In the case of the US, several key policy matters stand out: the role of nuclear power, the future of oil and gas subsidies, and the effects of the Obama administration’s Clean Power Plan. Although nuclear power could enhance energy security and decarbonization, it faces political uncertainty regarding safety, financing concerns, and public opposition. Likewise, subsidies for oil and gas–globally, four times higher than those for renewables, and not insignificant in the US–are yet unresolved.

Finally, and most importantly, EIA does not include in its Annual Energy Outlook an existing policy crucial to balancing conventional fuels and renewable energy: the impacts of the clean power plan set in motion by the present US administration. Although final rules are not yet in effect, large changes related to this outcome (most obviously, disinvestment in coal) have already begun in anticipation.

“We will have a separate report out in May” that does address the influence of renewables, says an EIA official. Why separate the two? “Because it’s complicated” was EIA’s reply. Sounds a lot like Facebook. “We wanted to get the reference case out first.” Oops, weren’t we talking about six different cases comprising the current set of numbers: Reference, Low Economic Growth, High Economic Growth, Low Oil Price, High Oil Price, and High Oil and Gas Resource–definitions here? How many new scenarios can we expect?
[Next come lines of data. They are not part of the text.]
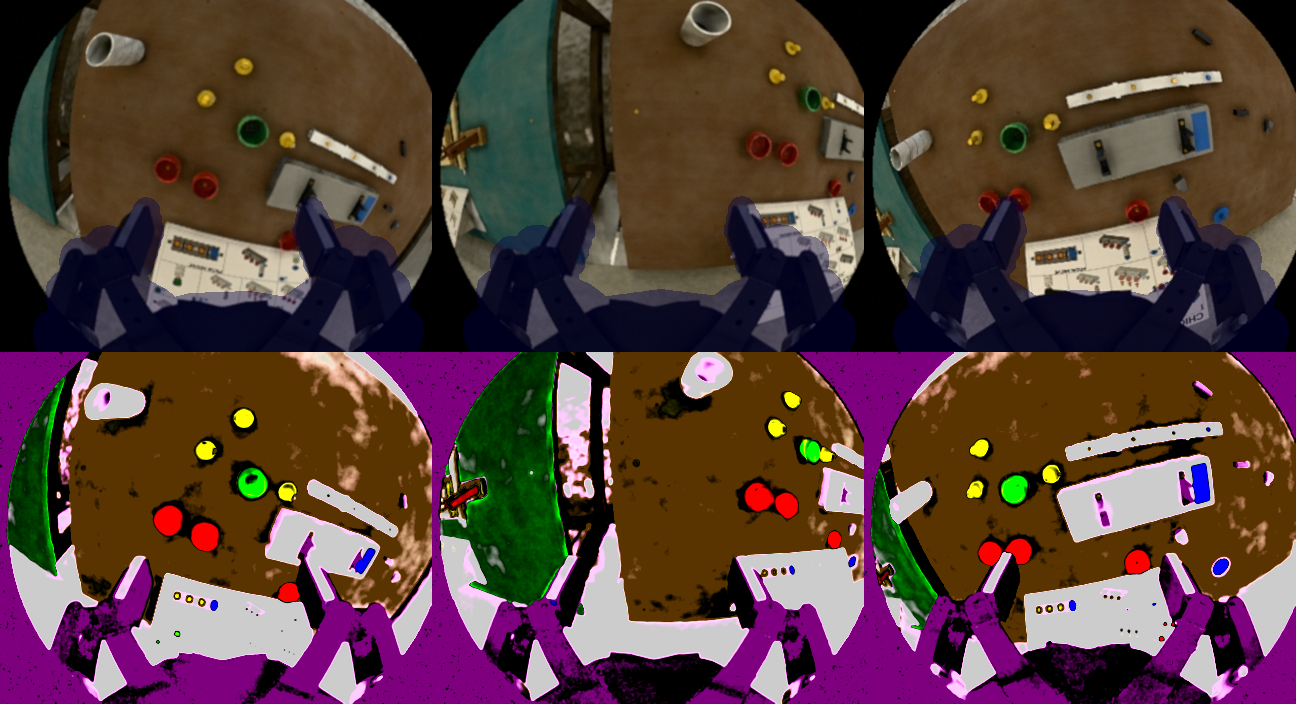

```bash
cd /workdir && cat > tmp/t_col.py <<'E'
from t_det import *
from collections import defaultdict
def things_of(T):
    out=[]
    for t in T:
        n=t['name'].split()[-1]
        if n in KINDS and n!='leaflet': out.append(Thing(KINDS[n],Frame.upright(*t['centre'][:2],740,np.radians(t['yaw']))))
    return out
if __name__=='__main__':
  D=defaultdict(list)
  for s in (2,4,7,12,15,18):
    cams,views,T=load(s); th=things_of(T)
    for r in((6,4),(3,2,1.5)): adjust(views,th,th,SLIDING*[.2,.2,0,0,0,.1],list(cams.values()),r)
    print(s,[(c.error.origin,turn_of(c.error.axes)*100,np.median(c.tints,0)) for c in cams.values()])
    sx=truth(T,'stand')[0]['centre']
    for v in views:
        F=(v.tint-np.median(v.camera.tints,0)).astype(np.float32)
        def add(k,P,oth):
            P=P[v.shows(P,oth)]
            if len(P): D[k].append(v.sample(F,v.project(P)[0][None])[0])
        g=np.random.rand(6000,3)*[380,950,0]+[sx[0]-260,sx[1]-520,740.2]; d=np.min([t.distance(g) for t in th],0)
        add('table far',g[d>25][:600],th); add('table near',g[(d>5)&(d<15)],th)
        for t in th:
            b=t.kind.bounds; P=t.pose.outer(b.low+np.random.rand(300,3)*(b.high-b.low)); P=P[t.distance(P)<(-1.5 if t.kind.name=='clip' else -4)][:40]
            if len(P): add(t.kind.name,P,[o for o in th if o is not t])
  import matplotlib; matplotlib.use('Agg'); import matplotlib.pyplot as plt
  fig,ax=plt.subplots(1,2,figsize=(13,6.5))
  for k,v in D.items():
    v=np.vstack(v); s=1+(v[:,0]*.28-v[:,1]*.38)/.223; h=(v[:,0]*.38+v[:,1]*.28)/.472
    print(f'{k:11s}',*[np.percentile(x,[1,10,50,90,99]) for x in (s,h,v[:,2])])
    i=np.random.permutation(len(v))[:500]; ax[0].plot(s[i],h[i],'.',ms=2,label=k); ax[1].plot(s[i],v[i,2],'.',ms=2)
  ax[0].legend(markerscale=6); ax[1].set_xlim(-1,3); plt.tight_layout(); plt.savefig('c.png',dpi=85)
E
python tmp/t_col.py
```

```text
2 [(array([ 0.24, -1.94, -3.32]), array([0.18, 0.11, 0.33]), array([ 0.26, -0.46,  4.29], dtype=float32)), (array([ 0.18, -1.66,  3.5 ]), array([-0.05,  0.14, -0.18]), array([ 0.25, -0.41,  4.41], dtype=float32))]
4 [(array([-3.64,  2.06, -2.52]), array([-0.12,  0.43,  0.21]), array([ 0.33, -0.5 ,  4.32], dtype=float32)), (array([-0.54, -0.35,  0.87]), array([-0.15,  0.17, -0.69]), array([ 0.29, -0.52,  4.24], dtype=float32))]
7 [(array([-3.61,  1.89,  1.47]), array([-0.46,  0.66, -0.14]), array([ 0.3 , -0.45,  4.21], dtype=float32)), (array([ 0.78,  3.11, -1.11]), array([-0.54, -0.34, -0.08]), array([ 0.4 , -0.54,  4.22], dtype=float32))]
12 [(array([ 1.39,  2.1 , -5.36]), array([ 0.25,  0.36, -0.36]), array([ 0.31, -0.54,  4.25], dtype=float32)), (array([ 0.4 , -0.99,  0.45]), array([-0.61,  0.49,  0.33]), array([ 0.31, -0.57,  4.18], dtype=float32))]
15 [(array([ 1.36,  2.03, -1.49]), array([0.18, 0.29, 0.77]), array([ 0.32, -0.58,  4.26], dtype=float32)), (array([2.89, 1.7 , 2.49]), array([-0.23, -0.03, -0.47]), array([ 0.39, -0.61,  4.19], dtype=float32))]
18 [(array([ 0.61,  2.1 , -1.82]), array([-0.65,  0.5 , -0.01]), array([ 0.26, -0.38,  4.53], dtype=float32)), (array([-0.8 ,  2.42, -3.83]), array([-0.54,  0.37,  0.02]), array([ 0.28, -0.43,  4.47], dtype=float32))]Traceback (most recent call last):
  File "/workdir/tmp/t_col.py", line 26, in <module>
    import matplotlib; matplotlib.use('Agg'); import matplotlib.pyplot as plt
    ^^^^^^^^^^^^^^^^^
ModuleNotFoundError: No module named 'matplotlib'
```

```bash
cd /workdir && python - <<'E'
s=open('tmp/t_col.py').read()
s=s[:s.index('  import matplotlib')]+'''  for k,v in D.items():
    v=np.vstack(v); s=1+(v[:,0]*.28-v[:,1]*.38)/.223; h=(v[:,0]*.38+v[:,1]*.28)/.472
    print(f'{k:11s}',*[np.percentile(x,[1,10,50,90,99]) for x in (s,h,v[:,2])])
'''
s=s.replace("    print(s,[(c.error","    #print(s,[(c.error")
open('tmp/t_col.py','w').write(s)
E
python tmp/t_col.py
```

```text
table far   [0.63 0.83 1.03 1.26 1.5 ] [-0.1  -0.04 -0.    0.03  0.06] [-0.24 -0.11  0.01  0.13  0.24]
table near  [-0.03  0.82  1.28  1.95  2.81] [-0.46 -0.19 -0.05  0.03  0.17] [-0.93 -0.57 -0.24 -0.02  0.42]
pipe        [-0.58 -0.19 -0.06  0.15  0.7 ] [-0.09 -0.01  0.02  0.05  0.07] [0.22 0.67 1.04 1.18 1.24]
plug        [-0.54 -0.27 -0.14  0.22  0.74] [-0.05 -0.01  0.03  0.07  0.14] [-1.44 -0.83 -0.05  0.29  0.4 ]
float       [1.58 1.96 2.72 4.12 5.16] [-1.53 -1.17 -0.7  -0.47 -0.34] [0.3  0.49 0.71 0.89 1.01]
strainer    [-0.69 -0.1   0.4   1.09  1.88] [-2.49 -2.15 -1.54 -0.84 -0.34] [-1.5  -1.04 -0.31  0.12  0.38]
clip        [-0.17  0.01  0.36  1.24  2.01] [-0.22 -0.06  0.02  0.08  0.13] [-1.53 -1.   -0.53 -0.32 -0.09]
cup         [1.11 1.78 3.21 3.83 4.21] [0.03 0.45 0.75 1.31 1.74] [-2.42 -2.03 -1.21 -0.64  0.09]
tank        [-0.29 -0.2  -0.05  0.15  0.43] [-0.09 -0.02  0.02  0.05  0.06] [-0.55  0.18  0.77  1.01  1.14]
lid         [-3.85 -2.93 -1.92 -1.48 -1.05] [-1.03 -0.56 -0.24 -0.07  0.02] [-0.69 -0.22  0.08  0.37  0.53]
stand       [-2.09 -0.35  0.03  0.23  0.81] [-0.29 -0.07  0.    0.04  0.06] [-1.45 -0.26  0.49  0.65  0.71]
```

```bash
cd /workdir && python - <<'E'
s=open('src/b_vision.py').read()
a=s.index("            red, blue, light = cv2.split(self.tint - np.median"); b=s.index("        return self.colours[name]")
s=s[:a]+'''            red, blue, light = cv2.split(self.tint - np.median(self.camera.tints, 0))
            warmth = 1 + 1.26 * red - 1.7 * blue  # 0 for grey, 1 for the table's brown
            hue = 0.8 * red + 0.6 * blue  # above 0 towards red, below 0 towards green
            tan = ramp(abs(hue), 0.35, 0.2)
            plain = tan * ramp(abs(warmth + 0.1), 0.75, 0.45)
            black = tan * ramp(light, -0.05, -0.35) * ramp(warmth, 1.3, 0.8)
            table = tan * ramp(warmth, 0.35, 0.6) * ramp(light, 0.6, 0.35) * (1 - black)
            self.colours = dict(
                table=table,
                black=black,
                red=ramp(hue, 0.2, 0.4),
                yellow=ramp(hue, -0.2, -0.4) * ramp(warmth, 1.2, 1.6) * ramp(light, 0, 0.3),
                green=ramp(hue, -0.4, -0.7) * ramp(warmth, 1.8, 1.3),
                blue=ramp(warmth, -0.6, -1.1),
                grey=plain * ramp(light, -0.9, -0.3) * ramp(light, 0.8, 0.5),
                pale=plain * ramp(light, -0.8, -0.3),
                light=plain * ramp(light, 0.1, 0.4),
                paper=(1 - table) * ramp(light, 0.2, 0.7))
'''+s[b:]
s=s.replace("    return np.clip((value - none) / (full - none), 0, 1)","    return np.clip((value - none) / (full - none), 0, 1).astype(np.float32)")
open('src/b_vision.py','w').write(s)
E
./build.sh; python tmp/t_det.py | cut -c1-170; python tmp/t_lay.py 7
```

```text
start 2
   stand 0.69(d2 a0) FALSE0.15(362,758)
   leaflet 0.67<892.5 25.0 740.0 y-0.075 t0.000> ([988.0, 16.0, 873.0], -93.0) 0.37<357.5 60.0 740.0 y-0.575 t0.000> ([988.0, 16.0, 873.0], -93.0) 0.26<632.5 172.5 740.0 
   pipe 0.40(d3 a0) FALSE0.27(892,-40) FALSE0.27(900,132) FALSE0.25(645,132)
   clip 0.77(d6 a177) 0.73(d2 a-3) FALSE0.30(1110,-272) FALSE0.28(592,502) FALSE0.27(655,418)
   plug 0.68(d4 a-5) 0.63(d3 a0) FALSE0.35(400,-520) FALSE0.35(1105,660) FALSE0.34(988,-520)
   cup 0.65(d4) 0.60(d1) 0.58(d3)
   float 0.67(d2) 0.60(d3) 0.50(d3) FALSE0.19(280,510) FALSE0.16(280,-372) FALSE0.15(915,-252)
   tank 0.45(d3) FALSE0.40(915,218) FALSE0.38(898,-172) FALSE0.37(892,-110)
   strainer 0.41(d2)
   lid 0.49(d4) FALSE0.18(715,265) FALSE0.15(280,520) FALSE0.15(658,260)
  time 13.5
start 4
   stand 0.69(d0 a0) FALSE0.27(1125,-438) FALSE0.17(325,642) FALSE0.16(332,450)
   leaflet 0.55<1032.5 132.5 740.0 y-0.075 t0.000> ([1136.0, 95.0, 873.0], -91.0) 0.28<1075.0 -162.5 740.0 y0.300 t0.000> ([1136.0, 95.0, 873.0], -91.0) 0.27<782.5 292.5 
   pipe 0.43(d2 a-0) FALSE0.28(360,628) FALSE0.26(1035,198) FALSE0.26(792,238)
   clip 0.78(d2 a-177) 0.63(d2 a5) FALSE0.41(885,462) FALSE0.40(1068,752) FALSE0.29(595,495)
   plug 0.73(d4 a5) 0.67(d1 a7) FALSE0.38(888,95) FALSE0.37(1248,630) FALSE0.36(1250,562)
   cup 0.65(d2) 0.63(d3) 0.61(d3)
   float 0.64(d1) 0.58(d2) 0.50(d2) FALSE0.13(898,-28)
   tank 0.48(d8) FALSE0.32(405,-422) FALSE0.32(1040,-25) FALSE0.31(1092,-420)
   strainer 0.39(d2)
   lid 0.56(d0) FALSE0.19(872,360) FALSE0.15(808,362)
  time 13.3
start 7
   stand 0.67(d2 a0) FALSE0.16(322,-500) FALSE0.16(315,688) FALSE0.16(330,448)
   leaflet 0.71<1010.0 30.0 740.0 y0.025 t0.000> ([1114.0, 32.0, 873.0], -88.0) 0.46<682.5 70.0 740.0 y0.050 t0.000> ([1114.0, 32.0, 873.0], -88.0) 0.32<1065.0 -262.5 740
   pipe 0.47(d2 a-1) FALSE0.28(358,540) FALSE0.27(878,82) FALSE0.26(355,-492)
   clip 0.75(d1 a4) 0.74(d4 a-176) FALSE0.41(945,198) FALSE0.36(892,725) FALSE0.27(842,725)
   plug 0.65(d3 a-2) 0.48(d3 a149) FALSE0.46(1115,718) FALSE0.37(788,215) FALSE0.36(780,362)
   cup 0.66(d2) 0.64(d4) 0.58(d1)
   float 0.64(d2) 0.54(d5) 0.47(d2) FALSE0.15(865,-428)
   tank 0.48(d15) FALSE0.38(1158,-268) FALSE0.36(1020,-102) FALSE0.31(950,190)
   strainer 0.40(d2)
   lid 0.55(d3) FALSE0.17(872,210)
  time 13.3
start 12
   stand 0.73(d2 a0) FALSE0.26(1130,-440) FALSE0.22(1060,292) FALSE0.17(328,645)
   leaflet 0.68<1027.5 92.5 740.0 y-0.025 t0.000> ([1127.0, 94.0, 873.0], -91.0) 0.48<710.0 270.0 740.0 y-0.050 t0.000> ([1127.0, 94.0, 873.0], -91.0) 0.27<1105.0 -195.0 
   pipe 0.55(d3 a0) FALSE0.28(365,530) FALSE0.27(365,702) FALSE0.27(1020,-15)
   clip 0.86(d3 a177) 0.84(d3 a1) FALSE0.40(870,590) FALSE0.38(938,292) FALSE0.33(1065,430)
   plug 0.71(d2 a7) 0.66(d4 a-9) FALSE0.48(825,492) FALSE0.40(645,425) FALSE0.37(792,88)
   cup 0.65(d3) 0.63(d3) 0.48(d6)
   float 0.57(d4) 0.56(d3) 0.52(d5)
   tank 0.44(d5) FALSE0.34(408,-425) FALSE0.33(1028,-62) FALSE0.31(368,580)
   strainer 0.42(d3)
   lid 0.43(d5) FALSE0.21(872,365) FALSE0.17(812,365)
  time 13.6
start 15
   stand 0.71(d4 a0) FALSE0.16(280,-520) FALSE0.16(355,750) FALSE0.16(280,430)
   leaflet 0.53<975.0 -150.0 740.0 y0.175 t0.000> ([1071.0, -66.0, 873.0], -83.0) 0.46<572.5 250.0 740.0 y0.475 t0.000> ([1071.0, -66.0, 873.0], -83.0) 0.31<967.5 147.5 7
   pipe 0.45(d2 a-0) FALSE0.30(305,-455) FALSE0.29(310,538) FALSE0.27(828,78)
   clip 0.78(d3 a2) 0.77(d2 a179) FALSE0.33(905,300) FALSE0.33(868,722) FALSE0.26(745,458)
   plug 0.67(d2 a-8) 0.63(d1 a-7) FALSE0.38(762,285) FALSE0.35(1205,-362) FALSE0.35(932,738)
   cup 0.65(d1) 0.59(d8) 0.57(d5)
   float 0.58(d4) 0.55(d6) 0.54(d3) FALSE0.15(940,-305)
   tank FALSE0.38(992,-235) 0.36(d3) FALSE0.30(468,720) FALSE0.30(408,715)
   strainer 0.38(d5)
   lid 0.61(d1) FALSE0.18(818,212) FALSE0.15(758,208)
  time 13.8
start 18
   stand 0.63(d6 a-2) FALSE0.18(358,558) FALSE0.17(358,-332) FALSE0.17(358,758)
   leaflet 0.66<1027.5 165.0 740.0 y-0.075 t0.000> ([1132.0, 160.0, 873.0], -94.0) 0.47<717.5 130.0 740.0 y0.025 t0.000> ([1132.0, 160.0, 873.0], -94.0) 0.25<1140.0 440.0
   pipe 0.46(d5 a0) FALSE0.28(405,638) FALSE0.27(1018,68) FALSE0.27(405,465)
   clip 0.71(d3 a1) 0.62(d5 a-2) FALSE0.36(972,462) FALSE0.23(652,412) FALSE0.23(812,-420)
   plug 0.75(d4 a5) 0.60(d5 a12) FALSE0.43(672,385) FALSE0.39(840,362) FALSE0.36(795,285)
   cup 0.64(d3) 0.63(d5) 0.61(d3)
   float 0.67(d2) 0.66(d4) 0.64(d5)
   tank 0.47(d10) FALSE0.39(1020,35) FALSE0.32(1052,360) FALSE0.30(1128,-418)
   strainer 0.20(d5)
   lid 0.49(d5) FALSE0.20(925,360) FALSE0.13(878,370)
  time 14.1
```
By contrast, the International Energy Agency forecasting process–described in World Energy Outlook 2014 and the World Energy Outlook 2015, upcoming in November and widely recognized as the most authoritative strategic analysis of global energy markets–views discussion of all policy matters and signs of stress as essential to the realism of its projections.

As Dr. Birol points out, and this week’s International Monetary Fund spring meeting viewpoint echoes, geopolitical and market uncertainties clearly influence any energy equation. Among these are emergencies like the Fukushima debacle, the short-term and potentially longer-lasting volatility in the Middle East, the expected slowdown of Chinese energy demand growth in the coming decade, and the upcoming roles of India and east Asia as the highest energy demanders, all downplayed or ignored in the EIA report.

The role of internal politics cannot be understated either, as shown Australia’s recent series of policy reversals, rethinking generated by China’s urban air pollution crisis, and the potential for massive promise-breaking such as the default threatened by the newly emboldened Republican Congress of the United States. Nor can the decisive power of climate change (mentioned only briefly in the EIA report), which has mushroomed to the extent that the world’s entire climate budget to 2100 is now on track to be exceeded within the next quarter century.

So far more possibilities exist than those indicated by the narrow range of assumptions that EIA has included in this latest assessment. Respected voices are saying that America can, and should, get 100% of its energy from renewables by 2050, that 80% would be good enough, or 100% by 2100, or that 50% is attainable in the next 35 years, and so on. EIA’s limited focus can support none of these.

The organization claims in Figure 4 to cover “scenarios that encompass a wide range of future crude oil price paths.” Great to have such a diverse oil perspective, but the exploration of renewable and other scenarios seems puny by comparison.